Observed Molecular Weight
100 kDa
Calculated molecular weight
92469 MW
Background of gp96/HSP90B1/GRP94
Heat shock protein 90kDa beta member 1 (HSP90B1), known as endoplasmin, or GRP94, is a chaperone protein that in humans is encoded by the HSP90B1 gene. It is mapped to chromosome 12q23.3. This gene encodes a member of a family of adenosine triphosphate (ATP)-metabolizing molecular chaperones with roles in stabilizing and folding other proteins. The encoded protein is localized to melanosomes and the endoplasmic reticulum. Expression of this protein is associated with a variety of pathogenic states, including tumor formation.
Antibody Validation
Boster validates all antibodies on WB, IHC, ICC, Immunofluorescence, and ELISA with known positive control and negative samples to ensure specificity and high affinity, including thorough antibody incubations.
Application & Images
Applications
PB9637 is guaranteed for Flow Cytometry, IF, IHC, ICC, WB Boster Guarantee
Assay Dilutions Recommendation
The recommendations below provide a starting point for assay optimization.
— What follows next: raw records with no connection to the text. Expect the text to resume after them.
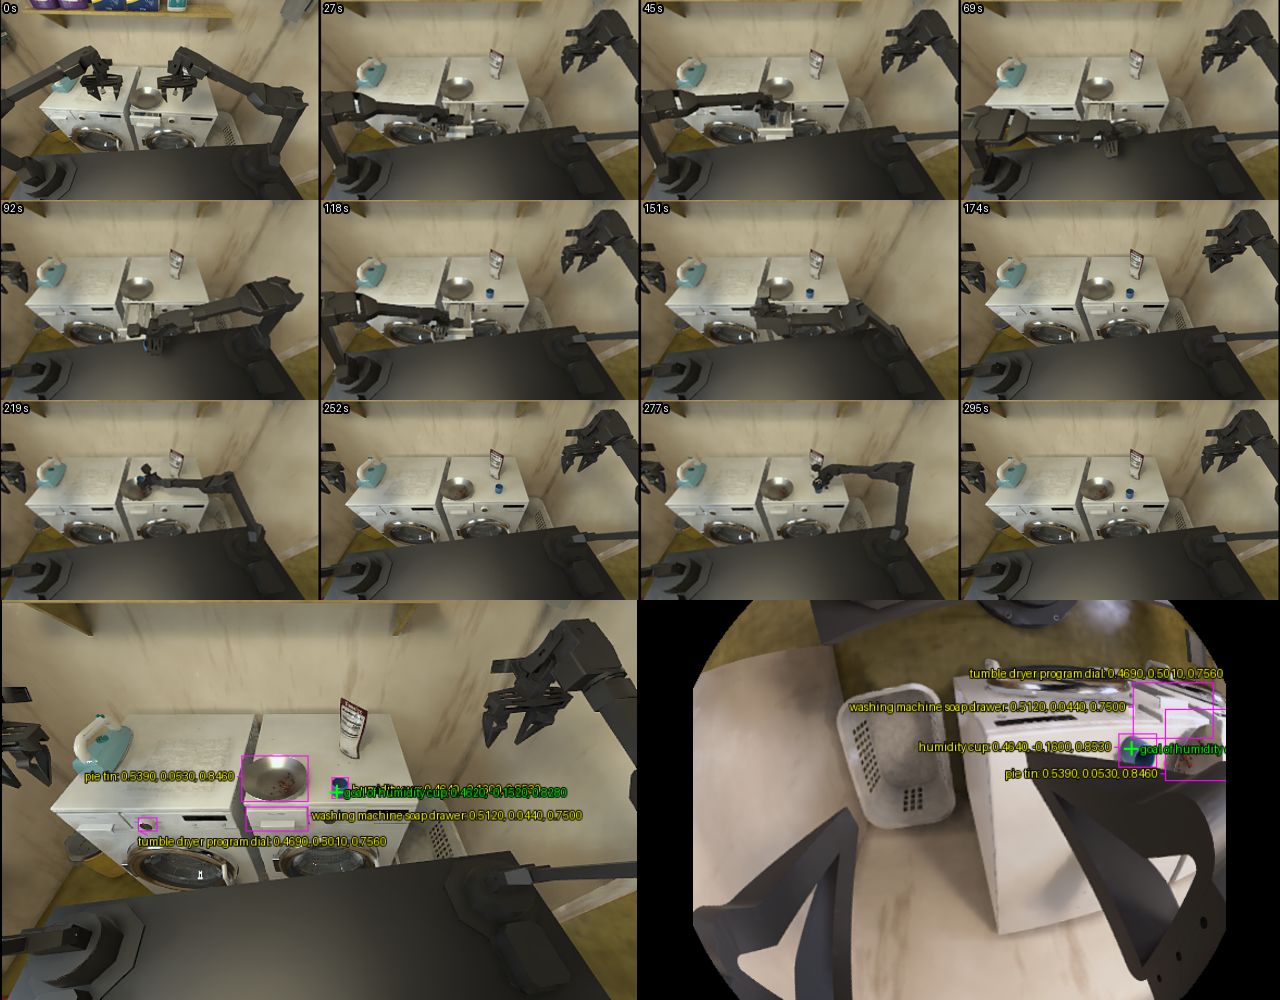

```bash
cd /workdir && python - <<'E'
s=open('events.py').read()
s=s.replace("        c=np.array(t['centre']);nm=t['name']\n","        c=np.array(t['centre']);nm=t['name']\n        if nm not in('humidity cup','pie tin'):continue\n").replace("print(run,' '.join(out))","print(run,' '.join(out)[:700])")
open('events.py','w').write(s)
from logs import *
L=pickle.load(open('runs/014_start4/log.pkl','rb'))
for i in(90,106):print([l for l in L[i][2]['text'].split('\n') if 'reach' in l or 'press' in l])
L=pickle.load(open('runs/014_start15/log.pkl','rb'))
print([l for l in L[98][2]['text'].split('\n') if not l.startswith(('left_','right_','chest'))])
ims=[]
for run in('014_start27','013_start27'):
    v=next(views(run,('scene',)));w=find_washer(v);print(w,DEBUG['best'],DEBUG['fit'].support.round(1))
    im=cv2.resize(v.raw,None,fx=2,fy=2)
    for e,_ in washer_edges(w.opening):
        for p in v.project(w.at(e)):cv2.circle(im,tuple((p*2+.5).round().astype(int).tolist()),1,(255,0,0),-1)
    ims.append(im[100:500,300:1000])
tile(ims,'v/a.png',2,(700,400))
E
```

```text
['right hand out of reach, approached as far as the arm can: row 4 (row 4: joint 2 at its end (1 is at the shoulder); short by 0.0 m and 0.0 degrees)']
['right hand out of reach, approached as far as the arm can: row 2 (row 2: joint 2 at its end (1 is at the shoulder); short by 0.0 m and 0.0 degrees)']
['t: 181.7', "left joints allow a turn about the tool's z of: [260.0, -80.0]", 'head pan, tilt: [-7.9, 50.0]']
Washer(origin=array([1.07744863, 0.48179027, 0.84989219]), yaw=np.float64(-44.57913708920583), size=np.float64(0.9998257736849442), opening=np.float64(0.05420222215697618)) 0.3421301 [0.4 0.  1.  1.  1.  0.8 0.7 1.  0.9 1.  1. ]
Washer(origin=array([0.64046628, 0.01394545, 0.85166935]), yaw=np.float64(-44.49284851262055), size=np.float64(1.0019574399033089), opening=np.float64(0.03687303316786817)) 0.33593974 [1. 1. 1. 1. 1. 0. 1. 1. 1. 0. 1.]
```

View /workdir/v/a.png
The actual working concentration varies and should be decided by the user.
Western blot, 0.1-0.25μg/ml, Human, Mouse, Rat
Immunohistochemistry (Paraffin-embedded Section), 1-2μg/ml, Human, Mouse, Rat
Immunocytochemistry/Immunofluorescence, 5μg/ml, Human
Flow Cytometry (Fixed), 1-3μg/1x106 cells, Human
Positive Control
WB: human Hela whole cell, human U-87MG whole cell, human A431 whole cell, huamn CACO-2 whole cell, huamn THP-1 whole cell, huamn CACO-2 whole cell, huamn HepG2 whole cell, huamn HL-60 whole cell, rat PC-12 whole cell, rat RH35 whole cell, rat C6 whole cell, mouse HEPA1-6 whole cell, mouse NIH/3T3 whole cell, mouse RAW2647 whole cell, mosue SP2/0 whole cell, mouse ANA-1 whole cell
IHC: human tonsil tissue, mouse brain tissue, rat brain tissue
ICC/IF: A431 cell
FCM: THP-1 cell
Validation Images & Assay Conditions
Click image to see more details
Figure 1. Western blot analysis of GRP94 using anti-GRP94 antibody (PB9637).
Electrophoresis was performed on a 5-20% SDS-PAGE gel at 70V (Stacking gel) / 90V (Resolving gel) for 2-3 hours. The sample well of each lane was loaded with 30 ug of sample under reducing conditions.
Lane 1: human Hela whole cell lysates,
Lane 2: human U-87MG whole cell lysates,
Lane 3: human A431 whole cell lysates,
Lane 4: huamn CACO-2 whole cell lysates,
Lane 5: huamn THP-1 whole cell lysates,
Lane 6: huamn CACO-2 whole cell lysates,
Lane 7: huamn HepG2 whole cell lysates,
Lane 8: huamn HL-60 whole cell lysates.
After electrophoresis, proteins were transferred to a nitrocellulose membrane at 150 mA for 50-90 minutes. Blocked the membrane with 5% non-fat milk/TBS for 1.5 hour at RT. The membrane was incubated with rabbit anti-GRP94 antigen affinity purified polyclonal antibody (Catalog # PB9637) at 0.25 μg/mL overnight at 4°C, then washed with TBS-0.1%Tween 3 times with 5 minutes each and probed with a goat anti-rabbit IgG-HRP secondary antibody at a dilution of 1:5000 for 1.5 hour at RT. The signal is developed using an Enhanced Chemiluminescent detection (ECL) kit (Catalog # EK1002) with Tanon 5200 system. A specific band was detected for GRP94 at approximately 100 kDa. The expected band size for GRP94 is at 92 kDa.
Click image to see more details
Figure 7. Flow Cytometry analysis of THP-1 cells using anti-GRP94 antibody (PB9637).
Overlay histogram showing THP-1 cells stained with PB9637 (Blue line). To facilitate intracellular staining, cells were fixed with 4% paraformaldehyde and permeabilized with permeabilization buffer. The cells were blocked with 10% normal goat serum. And then incubated with rabbit anti-GRP94 Antibody (PB9637,1μg/1x106 cells) for 30 min at 20°C. DyLight®488 conjugated goat anti-rabbit IgG (BA1127, 5-10μg/1x106 cells) was used as secondary antibody for 30 minutes at 20°C. Isotype control antibody (Green line) was rabbit IgG (1μg/1x106) used under the same conditions. Unlabelled sample without incubation with primary antibody and secondary antibody (Red line) was used as a blank control.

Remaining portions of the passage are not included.